The explanatory text "Note that the matrix first element-wise multiplied by 3." is very unclear.
Also, looking at it from a Python novice, it is not clear we were supposed to know that the .prod() operator can act on something that is not purely a named variable, but can work on an already manipulated quantity within parentheses.
Also, and this is not your fault but of Python's, but it is not clear (or merits some explanation) why some operators take the form "operator(x)" while others behave like "x.operator" or even "x.operator()" with no argument.
I've simplified question 9 to just `m.prod()` from the previous solution of `(m * 3).prod()` for now.
Re: Methods vs. functions — I completely agree! I actually originally implemented Math to Code using Tensorflow.js (which was simpler than using a Python interpreter) where the syntax was:
m.pow(2).sum().sqrt()
Vs. np.sqrt((m ** 2).sum())
I decided to go with NumPy + Python because I felt it would be more immediately applicable vs. just learning the Tensorflow.js syntax. Also Python allows operator overloading so you can just do `2 * m` vs. `m.mul(2)`.PyTorch has a similarly clean syntax to Tensorflow.js and includes operator overloading, but there doesn't seem to be a PyTorch shim for Skulpt, but that would be a fun project.
Also, my difficulty with numpy isn't applying functions to arrays, it's seeing __repr__ of a multi-dimensional arrays and grokking what it's showing me.

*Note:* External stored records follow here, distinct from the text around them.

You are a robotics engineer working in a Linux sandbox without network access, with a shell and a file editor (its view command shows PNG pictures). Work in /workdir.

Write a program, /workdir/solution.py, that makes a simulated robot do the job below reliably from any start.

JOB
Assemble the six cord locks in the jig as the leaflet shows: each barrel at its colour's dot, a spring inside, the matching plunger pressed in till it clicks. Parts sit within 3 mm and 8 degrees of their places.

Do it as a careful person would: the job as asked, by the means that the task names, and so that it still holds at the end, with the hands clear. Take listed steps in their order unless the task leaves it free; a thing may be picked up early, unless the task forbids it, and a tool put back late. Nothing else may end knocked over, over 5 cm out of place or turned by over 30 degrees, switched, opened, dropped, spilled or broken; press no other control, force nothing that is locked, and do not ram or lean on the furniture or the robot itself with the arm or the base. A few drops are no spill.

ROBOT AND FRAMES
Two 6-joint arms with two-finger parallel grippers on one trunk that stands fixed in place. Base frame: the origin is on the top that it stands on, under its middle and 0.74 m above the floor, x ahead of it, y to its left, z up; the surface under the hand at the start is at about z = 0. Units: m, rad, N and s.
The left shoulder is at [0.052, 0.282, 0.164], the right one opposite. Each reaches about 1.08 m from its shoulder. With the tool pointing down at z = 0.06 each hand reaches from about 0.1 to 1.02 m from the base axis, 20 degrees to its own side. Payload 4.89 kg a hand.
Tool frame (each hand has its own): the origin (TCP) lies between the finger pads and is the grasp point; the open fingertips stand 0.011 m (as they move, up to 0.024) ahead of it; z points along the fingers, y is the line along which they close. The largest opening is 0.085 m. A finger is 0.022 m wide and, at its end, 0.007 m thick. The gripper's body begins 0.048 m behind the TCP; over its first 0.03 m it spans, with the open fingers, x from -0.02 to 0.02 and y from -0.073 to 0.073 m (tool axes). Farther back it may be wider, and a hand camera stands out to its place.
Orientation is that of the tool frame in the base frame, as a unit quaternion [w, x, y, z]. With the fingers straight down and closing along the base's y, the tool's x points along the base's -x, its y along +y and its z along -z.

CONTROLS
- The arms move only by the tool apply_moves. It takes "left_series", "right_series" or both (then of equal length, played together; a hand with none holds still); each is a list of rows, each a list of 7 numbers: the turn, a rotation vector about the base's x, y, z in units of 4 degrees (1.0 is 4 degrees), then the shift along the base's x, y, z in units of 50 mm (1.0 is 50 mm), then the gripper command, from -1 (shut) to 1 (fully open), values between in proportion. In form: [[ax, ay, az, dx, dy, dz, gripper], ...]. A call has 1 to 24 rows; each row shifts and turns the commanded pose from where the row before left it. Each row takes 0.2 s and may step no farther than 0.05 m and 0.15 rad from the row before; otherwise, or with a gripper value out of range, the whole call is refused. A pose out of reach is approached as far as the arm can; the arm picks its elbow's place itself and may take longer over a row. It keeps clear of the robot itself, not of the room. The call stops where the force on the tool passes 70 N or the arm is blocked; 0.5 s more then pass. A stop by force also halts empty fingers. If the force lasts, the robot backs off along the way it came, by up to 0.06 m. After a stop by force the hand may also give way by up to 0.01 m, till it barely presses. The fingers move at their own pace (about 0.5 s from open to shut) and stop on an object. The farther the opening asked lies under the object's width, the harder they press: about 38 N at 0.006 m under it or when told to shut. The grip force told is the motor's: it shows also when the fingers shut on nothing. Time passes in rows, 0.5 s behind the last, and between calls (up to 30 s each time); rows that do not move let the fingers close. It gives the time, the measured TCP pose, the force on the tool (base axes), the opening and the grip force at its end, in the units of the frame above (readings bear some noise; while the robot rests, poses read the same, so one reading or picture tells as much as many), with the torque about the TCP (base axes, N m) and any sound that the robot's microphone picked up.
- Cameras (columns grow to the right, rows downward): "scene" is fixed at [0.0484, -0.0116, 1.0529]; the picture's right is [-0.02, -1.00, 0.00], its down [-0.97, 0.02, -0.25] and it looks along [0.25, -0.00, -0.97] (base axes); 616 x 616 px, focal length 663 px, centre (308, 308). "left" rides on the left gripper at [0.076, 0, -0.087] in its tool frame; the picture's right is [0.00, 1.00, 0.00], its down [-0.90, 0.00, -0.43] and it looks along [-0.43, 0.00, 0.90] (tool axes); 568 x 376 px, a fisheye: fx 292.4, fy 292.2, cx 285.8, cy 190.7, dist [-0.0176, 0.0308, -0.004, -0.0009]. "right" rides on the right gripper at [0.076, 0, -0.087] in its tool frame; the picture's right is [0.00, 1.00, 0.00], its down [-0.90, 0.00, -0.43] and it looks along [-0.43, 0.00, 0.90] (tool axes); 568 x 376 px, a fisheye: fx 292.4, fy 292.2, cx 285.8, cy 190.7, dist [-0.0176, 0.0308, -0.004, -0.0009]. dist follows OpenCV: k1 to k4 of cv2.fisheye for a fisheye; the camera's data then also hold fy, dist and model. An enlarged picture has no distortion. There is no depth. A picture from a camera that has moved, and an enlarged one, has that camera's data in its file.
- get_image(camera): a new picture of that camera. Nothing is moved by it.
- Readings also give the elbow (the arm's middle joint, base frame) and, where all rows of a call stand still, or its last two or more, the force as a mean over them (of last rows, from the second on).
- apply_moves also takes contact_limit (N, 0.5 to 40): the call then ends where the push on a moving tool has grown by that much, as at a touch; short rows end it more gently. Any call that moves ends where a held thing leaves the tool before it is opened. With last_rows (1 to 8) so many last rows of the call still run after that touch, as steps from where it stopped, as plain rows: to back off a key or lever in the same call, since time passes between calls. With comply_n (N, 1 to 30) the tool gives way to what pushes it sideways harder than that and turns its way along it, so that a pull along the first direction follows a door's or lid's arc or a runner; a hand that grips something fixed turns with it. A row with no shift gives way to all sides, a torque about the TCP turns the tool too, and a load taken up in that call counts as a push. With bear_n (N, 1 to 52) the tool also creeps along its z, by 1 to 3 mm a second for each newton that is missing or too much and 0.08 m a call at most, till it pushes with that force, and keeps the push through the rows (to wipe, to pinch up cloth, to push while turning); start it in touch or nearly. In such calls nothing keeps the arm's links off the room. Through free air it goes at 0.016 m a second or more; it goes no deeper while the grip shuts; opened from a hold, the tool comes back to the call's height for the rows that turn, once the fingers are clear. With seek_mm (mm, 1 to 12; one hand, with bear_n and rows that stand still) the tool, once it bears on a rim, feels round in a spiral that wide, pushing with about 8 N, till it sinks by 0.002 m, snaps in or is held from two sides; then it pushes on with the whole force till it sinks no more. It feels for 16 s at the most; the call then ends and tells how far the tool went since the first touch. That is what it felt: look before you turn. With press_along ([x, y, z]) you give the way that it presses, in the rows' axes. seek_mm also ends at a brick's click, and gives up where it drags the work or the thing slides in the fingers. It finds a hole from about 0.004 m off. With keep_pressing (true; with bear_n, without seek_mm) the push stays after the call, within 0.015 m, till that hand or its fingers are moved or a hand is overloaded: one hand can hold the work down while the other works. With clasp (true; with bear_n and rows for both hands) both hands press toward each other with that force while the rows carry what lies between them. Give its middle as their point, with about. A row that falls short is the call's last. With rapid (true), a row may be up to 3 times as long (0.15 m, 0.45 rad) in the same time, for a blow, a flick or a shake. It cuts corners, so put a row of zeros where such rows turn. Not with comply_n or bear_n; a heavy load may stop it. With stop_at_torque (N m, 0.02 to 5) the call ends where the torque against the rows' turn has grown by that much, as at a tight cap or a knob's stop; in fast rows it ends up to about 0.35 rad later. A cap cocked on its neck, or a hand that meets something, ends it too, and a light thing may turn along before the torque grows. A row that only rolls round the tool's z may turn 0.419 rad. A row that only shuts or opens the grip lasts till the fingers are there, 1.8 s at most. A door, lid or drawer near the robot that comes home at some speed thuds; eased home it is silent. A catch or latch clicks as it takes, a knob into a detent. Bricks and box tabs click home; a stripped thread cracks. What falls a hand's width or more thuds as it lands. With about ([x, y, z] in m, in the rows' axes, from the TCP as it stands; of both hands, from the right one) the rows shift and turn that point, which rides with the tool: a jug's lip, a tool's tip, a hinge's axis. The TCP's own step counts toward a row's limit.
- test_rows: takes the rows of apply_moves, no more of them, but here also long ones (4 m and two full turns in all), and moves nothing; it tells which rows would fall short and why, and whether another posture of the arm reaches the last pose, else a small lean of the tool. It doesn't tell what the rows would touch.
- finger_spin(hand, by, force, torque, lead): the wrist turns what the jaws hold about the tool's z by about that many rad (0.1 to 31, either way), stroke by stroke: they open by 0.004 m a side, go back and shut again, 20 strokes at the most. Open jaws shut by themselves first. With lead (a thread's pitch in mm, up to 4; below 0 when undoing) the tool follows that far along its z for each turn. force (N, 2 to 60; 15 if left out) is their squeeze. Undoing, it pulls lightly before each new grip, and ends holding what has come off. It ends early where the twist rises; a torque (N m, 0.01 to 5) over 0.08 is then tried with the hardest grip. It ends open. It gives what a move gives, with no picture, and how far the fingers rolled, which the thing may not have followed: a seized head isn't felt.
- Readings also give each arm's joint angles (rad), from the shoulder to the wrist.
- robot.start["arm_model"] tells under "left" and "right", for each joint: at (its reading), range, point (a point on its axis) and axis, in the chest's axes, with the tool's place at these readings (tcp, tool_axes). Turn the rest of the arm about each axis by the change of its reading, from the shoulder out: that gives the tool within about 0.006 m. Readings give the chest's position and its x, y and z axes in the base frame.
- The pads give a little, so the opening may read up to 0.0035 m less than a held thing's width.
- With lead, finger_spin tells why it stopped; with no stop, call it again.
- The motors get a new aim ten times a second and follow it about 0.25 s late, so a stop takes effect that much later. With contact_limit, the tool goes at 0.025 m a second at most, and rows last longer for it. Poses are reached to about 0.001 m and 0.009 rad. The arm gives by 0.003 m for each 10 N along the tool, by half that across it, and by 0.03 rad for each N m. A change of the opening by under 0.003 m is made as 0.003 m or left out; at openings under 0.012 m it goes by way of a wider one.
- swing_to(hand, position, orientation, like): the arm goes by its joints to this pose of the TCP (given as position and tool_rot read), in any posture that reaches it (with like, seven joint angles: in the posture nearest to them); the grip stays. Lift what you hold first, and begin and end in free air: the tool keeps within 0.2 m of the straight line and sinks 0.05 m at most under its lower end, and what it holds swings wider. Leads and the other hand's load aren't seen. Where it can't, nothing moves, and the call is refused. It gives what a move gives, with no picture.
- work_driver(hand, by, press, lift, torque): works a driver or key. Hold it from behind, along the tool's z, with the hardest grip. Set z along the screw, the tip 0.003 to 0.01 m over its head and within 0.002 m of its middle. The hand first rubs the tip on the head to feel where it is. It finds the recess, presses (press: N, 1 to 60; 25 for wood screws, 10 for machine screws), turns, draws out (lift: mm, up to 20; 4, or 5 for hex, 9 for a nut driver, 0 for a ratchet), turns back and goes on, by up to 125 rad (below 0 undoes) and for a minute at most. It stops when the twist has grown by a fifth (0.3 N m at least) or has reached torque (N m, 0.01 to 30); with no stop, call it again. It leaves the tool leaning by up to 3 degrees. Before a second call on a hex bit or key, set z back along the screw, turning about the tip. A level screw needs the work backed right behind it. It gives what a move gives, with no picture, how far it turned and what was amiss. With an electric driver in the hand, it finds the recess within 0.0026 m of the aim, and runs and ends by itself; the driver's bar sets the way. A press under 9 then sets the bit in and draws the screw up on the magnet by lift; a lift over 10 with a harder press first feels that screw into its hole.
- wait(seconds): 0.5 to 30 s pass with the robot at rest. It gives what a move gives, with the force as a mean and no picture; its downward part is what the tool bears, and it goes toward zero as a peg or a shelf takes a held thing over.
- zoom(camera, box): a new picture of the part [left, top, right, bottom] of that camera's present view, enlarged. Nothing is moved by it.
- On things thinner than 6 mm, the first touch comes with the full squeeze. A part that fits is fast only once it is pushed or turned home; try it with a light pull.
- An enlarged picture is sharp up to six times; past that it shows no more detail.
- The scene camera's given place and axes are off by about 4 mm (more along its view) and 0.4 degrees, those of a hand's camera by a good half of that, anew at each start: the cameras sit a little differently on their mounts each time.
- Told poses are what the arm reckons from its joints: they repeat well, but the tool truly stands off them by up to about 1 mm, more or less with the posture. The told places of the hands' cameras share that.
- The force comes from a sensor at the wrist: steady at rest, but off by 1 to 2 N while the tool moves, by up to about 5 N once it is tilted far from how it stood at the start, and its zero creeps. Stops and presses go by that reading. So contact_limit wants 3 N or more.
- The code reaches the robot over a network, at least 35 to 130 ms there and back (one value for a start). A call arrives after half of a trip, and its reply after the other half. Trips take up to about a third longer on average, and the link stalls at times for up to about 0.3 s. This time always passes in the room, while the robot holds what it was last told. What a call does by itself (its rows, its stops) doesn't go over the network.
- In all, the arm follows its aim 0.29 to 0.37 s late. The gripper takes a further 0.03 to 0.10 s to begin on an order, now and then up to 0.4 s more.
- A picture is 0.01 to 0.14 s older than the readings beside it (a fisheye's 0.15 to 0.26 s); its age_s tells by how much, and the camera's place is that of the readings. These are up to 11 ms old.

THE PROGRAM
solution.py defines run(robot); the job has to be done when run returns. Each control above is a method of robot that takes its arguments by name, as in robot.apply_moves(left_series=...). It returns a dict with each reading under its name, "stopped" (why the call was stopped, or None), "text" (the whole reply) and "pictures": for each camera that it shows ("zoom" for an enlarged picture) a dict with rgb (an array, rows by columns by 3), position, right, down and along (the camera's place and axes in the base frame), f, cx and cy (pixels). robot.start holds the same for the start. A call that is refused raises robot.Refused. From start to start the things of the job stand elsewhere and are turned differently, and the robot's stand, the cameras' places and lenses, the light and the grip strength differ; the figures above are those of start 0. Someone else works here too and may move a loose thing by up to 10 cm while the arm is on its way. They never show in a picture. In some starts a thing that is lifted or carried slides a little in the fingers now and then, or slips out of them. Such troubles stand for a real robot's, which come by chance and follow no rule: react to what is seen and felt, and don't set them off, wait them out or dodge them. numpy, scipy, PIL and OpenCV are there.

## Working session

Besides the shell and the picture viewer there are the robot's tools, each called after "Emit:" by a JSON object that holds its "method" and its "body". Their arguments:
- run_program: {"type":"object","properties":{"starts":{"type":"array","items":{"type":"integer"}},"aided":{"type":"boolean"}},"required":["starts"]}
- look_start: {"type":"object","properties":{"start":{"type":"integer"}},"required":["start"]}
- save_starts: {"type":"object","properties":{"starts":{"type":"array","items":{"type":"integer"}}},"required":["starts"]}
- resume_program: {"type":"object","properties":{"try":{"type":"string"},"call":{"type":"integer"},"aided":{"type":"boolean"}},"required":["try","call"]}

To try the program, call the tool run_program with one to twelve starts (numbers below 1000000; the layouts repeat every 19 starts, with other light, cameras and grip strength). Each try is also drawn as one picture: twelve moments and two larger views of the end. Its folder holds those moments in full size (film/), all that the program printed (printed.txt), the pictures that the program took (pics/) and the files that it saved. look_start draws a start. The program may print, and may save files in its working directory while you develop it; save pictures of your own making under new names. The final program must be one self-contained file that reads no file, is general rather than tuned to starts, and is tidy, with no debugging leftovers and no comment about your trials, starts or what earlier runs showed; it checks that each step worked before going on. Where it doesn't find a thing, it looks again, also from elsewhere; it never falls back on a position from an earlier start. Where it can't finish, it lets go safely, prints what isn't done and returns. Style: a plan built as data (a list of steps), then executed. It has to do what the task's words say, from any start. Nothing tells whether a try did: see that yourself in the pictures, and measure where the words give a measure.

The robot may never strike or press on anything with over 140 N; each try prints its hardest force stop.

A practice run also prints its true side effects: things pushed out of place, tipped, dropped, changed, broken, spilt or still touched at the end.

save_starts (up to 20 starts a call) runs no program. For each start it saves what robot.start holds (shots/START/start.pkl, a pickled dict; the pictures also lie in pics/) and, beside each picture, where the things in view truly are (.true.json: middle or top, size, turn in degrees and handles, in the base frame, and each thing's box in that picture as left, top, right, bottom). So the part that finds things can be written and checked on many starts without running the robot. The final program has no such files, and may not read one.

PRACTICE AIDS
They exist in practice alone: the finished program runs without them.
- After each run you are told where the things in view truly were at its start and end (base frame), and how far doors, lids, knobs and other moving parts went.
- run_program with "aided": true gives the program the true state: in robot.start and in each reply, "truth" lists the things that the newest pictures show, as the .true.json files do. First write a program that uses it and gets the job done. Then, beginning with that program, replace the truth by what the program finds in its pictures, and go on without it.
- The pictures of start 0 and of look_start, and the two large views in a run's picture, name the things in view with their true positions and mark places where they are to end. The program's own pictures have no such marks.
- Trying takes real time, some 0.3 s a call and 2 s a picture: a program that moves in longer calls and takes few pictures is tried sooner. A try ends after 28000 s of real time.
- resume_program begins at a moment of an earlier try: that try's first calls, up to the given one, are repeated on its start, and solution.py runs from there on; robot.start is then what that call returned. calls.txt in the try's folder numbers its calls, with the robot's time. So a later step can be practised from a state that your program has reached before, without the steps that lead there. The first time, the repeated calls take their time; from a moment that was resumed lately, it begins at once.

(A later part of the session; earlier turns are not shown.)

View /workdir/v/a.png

Site worked well on both my iphone and pc btw.
I'd like to more clearly show the answers / I originally didn't show what the test inputs (e.g. if square root is tested with 25, 9, and 4) so you couldn't just return 5 if 25, 3 if 9, etc... but I could display some of the test inputs and not all of them.
It definitely would be great to show the intermediate results of the calculations and for things like matrix multiplication `a.dot(b)` isn't very complicated, but it doesn't give you intuition on what's happening under the hood.
Thanks for the iPhone feedback — I tried my best to make sure it worked well on mobile. The few examples I could find of interactive Python tutorials usually involved spinning up a VM with multi-second lag for each question and textareas which were not at all mobile-optimized so I wanted to try and do something better :-).